They’re fruit flies, but they eat leaves. And to feed, the females scrape and scoop vegetation using what researchers actually sometimes call them vaginal teeth. Then they turn their mouths to the plant juices they have released and lick them up.
In a study published last week in the journal Proceedings of the Royal Society B, researchers identified evolutionary clues to these flies, including genes that may have helped transform their bristly genitalia into blades that help them eat.
Fruit flies of the Drosophilidae family, including these leaf-eaters, first evolved to feed on decaying vegetation and the yeasts it harbors. Her mouth is “almost like having a pool noodle with a sponge on the end,” said Andy Gloss, an evolutionary biologist at New York University. But near their hindquarters, female flies have devices that mimic a mouth: egg-laying organs called ovipositors, with valves that open and close like jaws. Hair on the edges of the valve can harden into tooth-like spikes.
dr Gloss and colleagues hypothesized that the evolution of these specialized, sharpened ovipositors helped some flies become herbivorous leaf eaters.
To test this hypothesis, the researchers looked at how changes in the laying apparatus corresponded to the flies’ feeding strategies. They counted the number of bristles that different species had on their genitals and took flies under a microscope when there were no answers in the scientific literature. They then assigned the number of bristles to a tree of evolutionary relationships. In a group called the Scaptomyza, bristle count increased with the onset of herbivory around 10 million years ago, suggesting that greater density of these tooth-like hairs helped herbivory.
“Since you’re trying to saw into very tough, fibrous plant material, you need something that’s a little sharper,” said Julianne Peláez, an evolutionary biologist who was involved in this research at the University of California, Berkeley.
The team then combed through the genome of one of these lettuce eaters: Scaptomyza flava, a small yellow fly that one of the study’s authors, Noah Whiteman, also from Berkeley, has been studying for a long time. This herbivorous species evolved relatively recently, making it a promising target for unraveling how insects first started eating plants, he said.

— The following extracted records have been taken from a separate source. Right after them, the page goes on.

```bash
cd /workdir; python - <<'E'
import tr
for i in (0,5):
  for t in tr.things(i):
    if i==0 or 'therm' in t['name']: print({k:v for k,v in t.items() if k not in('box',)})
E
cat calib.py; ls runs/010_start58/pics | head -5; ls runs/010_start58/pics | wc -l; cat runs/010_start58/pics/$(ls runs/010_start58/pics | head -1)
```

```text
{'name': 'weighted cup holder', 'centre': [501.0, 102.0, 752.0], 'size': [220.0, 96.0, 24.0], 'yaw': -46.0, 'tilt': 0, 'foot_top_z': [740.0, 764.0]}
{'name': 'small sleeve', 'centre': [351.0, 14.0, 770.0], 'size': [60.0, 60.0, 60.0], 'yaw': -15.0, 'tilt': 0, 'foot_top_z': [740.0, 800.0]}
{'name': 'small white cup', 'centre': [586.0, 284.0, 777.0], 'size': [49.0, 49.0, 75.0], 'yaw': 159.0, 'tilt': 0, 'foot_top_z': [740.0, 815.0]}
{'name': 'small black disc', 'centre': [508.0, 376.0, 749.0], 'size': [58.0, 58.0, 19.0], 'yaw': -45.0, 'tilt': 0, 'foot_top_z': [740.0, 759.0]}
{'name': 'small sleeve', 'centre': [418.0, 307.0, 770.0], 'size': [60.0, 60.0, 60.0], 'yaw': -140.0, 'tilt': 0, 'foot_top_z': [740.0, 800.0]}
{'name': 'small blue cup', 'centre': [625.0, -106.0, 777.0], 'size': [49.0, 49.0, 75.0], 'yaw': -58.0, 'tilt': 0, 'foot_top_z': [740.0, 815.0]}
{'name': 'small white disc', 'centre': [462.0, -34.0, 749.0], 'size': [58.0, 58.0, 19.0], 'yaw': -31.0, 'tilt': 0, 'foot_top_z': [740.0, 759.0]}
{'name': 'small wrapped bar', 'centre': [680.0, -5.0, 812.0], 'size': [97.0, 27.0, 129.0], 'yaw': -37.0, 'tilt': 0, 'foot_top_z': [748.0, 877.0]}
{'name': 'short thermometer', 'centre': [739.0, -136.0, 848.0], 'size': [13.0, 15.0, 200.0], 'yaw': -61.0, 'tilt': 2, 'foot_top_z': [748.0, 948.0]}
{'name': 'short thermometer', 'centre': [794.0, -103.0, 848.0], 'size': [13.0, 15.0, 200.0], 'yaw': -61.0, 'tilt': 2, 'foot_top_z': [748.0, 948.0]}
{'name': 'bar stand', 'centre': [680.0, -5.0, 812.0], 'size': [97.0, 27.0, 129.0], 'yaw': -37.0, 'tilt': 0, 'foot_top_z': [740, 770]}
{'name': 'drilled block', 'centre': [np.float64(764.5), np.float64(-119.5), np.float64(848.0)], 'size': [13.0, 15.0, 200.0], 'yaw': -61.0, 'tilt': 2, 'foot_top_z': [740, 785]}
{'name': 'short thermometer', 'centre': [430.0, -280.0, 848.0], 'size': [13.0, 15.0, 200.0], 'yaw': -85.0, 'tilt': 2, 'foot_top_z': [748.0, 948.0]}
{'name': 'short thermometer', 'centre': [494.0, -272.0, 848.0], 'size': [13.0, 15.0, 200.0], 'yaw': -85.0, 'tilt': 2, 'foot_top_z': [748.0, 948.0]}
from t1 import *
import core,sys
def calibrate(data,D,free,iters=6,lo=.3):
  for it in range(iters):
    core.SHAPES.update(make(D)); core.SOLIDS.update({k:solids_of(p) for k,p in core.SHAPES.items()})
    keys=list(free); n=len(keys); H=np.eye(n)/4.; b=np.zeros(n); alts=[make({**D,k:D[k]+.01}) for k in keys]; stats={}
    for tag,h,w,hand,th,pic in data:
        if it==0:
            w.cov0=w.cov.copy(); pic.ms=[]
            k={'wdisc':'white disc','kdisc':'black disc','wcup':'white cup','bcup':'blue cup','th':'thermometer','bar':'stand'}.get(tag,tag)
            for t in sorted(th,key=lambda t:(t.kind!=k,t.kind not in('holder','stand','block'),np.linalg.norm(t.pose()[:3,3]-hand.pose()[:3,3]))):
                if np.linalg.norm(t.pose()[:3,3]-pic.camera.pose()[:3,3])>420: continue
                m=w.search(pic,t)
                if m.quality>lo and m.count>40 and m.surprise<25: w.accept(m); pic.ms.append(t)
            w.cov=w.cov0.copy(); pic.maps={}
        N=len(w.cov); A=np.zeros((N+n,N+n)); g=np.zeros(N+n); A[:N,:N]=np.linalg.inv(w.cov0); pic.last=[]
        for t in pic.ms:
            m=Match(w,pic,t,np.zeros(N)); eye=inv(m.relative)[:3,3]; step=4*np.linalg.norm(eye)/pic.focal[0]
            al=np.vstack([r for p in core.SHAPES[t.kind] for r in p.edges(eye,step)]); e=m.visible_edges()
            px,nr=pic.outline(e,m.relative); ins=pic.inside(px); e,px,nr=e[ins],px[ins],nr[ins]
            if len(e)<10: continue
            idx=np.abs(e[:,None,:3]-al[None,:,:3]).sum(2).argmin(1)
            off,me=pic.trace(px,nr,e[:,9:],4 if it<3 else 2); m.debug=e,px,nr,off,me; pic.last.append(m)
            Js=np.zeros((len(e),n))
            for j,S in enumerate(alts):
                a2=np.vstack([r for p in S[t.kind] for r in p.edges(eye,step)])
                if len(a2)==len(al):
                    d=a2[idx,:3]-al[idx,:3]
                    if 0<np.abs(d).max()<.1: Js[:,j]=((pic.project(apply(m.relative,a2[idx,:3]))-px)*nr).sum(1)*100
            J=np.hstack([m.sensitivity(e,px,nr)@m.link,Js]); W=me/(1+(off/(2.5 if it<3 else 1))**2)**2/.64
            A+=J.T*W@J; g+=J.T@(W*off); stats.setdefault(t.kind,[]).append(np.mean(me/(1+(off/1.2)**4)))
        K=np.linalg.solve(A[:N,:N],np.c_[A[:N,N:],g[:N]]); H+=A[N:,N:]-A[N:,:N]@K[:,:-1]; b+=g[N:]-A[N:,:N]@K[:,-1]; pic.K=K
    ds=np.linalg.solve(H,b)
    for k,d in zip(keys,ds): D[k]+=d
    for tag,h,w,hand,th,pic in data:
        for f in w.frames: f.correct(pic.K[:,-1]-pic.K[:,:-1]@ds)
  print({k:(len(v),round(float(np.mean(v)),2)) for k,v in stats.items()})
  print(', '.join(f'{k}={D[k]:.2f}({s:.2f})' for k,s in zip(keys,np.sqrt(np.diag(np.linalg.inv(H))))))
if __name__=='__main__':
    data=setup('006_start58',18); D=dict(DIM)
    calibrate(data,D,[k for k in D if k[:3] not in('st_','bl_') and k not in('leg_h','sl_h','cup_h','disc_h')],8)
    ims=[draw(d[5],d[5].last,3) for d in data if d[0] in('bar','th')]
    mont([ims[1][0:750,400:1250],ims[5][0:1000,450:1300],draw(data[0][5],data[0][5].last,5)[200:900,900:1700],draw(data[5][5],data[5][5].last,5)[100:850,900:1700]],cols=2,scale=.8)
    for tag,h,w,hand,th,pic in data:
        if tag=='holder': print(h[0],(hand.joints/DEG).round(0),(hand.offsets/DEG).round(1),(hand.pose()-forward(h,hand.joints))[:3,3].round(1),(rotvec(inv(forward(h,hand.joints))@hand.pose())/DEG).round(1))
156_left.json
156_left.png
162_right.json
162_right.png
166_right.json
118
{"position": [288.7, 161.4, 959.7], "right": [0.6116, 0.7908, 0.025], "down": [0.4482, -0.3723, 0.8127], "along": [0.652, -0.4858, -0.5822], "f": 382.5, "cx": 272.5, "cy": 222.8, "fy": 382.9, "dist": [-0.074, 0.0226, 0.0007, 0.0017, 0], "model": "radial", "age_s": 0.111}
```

By sequencing DNA from groups of laboratory-bred S. flava flies, Dr. Whiteman’s team genes that may be responsible for the development of vaginal teeth. One gene they found accounted for about 10 percent of the variation, the team reported.
“This is really a start in understanding the genetic basis of this trait,” said Joel Atallah, a developmental biologist at the University of New Orleans who was not involved in the study. He added that additional research is needed to examine whether the same candidate genes contributed to the development of the bristles in other species of fruit flies.
These multipurpose ovipositors are “some of the most medically and economically important body parts on the planet,” said Catherine Linnen, an evolutionary biologist at the University of Kentucky who was not involved in the study. Plant-piercing ovipositors have turned some insects into crop pests, while some bees and wasps have co-opted egg-layers for piercing weapons. They are central to how many insects reproduce and survive. “But we know so little about how these are made,” said Dr. linen.
Further study of the ovipositor could lead to a better understanding of herbivorous insects, which make up about a quarter of all animals on Earth. “It’s so important, but so difficult to achieve because the sands of time have obscured the changes in most major lines,” like butterflies, moths and weevils, said Dr. Whiteman. But it is not the case that all insects have switched to snacking on plants: herbivores are found in only nine out of about 30 insect orders.
But herbivores were likely central to these flies and their relatives spreading around the world, said Dr. Glossy, and toothy genitalia may have helped them find plants in new habitats, whether suburban ditches or mountaintops.
“The ability to slice and scoop with their rear ends, frivolous as it sounds, may have been one of the innovations that unlocked this potential,” he added.